And according to his tax records, he has given back at least $130 million since 2005, his second year as a reality TV star.
But the long-hidden tax records, obtained by The New York Times, show that Trump did not have to reach into his wallet for most of that giving. The vast bulk of his charitable tax deductions, $119.3 million worth, came from simply agreeing not to develop land — in several cases, after he had shelved development plans.
Three of the agreements involved what are known as conservation easements — a maneuver, popular among wealthy Americans, that typically allows a landowner to keep a property’s title and receive a tax deduction equal to its appraised value. In the fourth land deal, Trump donated property for a state park.
The New York attorney general is investigating whether the appraisals on two of Trump’s easement donations were improperly inflated to win larger tax breaks, according to court filings.
Trump’s pronouncements of philanthropic largesse have been broadly discredited by reporting, most notably in The Washington Post, that found he had exaggerated, or simply never made, an array of claimed contributions. His own charitable foundation shut down in 2018 amid allegations of self-dealing to benefit Trump, his businesses and his campaign.
But the tax data examined by the Times lends new authority and far greater precision to those findings. The records, encompassing his reported philanthropic activity through 2017, reveal not only its exact dimensions; they show that much of his charity has come when he was under duress — facing damage to his reputation or big tax bills in years of high income.
Of the $7.5 million in business and personal cash contributions reported to the IRS since 2005, more than 40% — $3.2 million — came starting in 2015, when Trump’s philanthropy fell under scrutiny after he announced his White House bid. In 2017, his first year in office, he declared $1.9 million in cash gifts. In 2014, by contrast, he contributed $81,499.
And his first two land-easement donations were made in what the tax records show was a period of significant taxable income — 2005 and 2006, prime time for his reality TV fame.
The president’s Trump Organization biography says he is “involved with numerous civic and charitable organizations.” When he announced his campaign in 2015, he said he had given more than $102 million to charity over the previous five years.
While it is possible that he chose not to report some of his giving, his tax records for 2010 to 2014 reflect far less than he claimed — $735,238 in cash and $26.8 million in land easements and other noncash gifts.
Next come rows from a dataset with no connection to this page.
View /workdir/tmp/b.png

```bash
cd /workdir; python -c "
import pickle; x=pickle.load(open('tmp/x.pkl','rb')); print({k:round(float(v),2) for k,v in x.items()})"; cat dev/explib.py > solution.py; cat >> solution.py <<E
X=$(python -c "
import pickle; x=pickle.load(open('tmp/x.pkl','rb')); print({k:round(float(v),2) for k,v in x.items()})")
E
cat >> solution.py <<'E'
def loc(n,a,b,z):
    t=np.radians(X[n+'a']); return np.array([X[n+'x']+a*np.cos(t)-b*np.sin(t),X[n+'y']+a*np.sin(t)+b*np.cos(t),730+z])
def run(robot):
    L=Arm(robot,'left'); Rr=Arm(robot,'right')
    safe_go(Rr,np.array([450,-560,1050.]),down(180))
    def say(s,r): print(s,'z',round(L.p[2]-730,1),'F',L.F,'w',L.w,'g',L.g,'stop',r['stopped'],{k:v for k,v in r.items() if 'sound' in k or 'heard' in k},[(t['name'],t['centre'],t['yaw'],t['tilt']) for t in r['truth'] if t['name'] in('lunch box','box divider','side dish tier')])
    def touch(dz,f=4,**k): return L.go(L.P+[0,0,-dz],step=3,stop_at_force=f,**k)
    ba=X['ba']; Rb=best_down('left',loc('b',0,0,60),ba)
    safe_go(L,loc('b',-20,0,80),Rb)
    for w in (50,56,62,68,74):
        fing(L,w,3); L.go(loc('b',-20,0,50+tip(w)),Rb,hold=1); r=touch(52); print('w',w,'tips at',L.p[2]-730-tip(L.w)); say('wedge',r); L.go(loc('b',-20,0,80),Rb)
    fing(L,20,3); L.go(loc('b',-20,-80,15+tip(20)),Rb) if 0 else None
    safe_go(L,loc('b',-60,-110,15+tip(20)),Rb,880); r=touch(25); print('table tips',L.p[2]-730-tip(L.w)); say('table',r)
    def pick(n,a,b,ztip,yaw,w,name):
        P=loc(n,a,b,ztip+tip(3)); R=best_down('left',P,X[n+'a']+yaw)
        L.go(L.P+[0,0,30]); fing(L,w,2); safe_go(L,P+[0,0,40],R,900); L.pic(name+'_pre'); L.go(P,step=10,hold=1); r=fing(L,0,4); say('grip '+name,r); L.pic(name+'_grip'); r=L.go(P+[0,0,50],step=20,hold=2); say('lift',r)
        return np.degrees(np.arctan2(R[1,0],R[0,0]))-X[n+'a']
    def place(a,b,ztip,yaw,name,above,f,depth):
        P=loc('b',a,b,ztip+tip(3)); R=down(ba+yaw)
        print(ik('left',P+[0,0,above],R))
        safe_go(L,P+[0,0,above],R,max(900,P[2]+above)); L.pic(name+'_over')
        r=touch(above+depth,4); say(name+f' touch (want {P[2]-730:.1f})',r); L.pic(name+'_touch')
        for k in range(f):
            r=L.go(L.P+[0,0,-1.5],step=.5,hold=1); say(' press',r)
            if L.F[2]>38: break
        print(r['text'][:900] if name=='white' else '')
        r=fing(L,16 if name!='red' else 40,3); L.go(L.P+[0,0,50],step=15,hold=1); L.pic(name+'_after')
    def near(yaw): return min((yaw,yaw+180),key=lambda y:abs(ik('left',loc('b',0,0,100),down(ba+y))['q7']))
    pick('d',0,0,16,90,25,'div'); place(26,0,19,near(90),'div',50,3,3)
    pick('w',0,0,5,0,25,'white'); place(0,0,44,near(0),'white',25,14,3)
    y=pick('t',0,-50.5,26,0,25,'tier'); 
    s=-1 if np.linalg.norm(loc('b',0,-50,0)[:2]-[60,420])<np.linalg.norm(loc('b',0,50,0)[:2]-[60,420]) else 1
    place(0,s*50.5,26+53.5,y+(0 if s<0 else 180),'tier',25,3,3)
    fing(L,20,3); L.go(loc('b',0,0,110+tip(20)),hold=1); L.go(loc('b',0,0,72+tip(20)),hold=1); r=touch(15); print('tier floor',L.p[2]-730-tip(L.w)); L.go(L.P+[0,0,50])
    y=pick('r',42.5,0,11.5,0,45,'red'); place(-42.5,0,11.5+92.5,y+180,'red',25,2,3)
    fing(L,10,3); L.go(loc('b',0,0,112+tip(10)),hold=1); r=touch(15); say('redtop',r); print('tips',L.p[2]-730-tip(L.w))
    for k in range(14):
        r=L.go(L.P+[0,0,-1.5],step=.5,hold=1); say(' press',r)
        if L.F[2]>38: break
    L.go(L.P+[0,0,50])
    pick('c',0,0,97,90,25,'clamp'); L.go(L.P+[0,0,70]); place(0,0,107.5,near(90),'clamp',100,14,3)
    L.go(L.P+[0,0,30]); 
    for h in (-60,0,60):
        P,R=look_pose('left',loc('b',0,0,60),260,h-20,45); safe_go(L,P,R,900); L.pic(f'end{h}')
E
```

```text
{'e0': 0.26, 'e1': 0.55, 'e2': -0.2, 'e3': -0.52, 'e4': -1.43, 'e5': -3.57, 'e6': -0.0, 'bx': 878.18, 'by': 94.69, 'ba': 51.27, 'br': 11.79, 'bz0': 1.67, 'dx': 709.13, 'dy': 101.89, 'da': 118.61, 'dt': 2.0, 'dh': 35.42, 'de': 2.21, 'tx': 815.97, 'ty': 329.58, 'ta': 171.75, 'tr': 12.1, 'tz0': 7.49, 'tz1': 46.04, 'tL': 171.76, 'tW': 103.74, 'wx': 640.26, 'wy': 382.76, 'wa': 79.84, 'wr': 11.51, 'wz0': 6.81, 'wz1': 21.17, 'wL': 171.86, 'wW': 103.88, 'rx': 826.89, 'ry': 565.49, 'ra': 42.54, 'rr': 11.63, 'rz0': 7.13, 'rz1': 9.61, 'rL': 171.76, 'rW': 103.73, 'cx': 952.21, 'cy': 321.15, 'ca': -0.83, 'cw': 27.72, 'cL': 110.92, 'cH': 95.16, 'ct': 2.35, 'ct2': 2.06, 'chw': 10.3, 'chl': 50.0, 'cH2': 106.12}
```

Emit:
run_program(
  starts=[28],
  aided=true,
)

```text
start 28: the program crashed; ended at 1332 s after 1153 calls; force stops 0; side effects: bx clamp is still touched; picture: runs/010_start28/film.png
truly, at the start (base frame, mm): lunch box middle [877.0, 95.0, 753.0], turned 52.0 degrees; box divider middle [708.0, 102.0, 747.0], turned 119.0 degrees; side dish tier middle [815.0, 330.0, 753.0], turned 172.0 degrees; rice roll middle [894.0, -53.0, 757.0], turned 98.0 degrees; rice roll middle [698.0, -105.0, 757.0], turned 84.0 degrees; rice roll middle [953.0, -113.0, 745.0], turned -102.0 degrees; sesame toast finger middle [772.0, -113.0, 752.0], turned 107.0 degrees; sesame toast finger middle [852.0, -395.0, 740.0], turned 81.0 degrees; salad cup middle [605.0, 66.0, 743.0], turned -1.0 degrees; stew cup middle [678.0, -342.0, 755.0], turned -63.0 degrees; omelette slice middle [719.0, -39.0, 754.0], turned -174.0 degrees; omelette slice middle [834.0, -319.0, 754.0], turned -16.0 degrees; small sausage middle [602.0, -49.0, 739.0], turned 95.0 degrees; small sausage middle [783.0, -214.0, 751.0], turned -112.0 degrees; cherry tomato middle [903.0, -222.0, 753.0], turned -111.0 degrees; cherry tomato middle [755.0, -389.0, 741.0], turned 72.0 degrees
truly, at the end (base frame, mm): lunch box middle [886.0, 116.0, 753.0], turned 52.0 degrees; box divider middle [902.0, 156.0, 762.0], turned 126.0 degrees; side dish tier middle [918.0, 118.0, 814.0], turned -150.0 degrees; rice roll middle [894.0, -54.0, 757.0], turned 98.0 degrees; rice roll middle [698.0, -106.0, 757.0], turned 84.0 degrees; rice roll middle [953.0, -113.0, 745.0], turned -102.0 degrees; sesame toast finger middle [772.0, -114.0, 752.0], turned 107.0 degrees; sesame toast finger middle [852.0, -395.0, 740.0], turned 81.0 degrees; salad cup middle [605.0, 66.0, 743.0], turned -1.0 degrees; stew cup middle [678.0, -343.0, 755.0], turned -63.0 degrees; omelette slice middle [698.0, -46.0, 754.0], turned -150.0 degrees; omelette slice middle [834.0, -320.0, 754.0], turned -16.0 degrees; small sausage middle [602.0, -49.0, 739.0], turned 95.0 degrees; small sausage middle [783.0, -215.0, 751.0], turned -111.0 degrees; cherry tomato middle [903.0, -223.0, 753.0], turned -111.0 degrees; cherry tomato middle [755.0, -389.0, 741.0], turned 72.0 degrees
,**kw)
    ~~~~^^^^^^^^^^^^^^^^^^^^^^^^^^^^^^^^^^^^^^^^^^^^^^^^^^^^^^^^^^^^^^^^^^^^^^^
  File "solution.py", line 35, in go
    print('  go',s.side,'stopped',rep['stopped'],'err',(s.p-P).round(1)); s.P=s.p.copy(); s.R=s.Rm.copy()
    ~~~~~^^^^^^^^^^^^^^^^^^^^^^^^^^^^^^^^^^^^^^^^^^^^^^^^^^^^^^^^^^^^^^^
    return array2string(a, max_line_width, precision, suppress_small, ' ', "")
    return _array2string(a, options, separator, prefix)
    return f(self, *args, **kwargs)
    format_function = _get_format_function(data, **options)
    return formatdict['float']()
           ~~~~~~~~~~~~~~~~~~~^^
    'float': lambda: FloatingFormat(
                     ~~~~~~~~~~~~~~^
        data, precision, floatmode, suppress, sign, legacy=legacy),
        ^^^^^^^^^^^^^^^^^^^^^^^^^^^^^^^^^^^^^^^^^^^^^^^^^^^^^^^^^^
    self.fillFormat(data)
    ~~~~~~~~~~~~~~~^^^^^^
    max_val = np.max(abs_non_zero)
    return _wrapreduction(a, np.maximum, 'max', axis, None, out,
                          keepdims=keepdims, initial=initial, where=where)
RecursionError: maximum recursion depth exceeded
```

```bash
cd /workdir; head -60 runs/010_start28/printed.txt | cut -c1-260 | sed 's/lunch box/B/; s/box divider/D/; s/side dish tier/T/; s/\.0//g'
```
Six months into the campaign, in December 2015, another easement, valued at $21.1 million, was completed.
In response to questions from the Times, Amanda Miller, a spokesperson for the Trump Organization, said: “President Trump gives money privately. It’s impossible to know how much he’s given over the years.”
The tax information analyzed by the Times includes annual totals for business and individual giving but lists only certain corporate donations.
The single largest cash donation he reported for his businesses, made to his own foundation, was the $400,000 he received in 2011 for being roasted on Comedy Central. In 2014, his Virginia winery contributed a glass sculpture valued at $73,600 to a small historical society in Pennsylvania. And in 2016, another one of his companies gave $30,000 to the American Hotel & Lodging Education Foundation.
Even without the details of Trump’s individual giving, the Times was able to identify public philanthropic promises that appear either to have been exaggerated or to have never materialized. In each case, the size of his pledge exceeded what he told the IRS he had given in a particular year.
In 2009, for example, he agreed to rent his Seven Springs estate in Westchester County, New York, to Libyan dictator Moammar Gadhafi, who hoped to stay in a tent on the grounds during a meeting of the United Nations General Assembly.
Though the plans fell apart when local residents objected, Gadhafi made a payment of $150,000, which Trump told CNN in 2011 he had given to charity. His 2009 tax returns, however, reported only $22,796 in business and personal cash gifts.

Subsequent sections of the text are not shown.